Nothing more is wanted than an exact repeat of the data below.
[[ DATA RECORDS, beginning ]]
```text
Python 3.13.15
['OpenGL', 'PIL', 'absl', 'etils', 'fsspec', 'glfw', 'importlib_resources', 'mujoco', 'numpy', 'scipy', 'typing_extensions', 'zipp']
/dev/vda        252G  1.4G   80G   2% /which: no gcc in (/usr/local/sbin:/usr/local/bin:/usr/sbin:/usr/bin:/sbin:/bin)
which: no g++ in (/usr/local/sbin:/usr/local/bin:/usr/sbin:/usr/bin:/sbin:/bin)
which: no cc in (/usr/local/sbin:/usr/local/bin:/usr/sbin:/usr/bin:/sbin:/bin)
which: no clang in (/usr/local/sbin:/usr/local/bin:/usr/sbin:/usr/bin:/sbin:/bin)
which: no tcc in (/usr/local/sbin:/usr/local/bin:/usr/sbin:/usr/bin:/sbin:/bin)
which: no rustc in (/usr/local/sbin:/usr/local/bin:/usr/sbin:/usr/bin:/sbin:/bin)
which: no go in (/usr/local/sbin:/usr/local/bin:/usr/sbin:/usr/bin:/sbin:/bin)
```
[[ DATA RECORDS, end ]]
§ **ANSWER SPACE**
```text
Python 3.13.15
['OpenGL', 'PIL', 'absl', 'etils', 'fsspec', 'glfw', 'importlib_resources', 'mujoco', 'numpy', 'scipy', 'typing_extensions', 'zipp']
/dev/vda        252G  1.4G   80G   2% /which: no gcc in (/usr/local/sbin:/usr/local/bin:/usr/sbin:/usr/bin:/sbin:/bin)
which: no g++ in (/usr/local/sbin:/usr/local/bin:/usr/sbin:/usr/bin:/sbin:/bin)
which: no cc in (/usr/local/sbin:/usr/local/bin:/usr/sbin:/usr/bin:/sbin:/bin)
which: no clang in (/usr/local/sbin:/usr/local/bin:/usr/sbin:/usr/bin:/sbin:/bin)
which: no tcc in (/usr/local/sbin:/usr/local/bin:/usr/sbin:/usr/bin:/sbin:/bin)
which: no rustc in (/usr/local/sbin:/usr/local/bin:/usr/sbin:/usr/bin:/sbin:/bin)
which: no go in (/usr/local/sbin:/usr/local/bin:/usr/sbin:/usr/bin:/sbin:/bin)
```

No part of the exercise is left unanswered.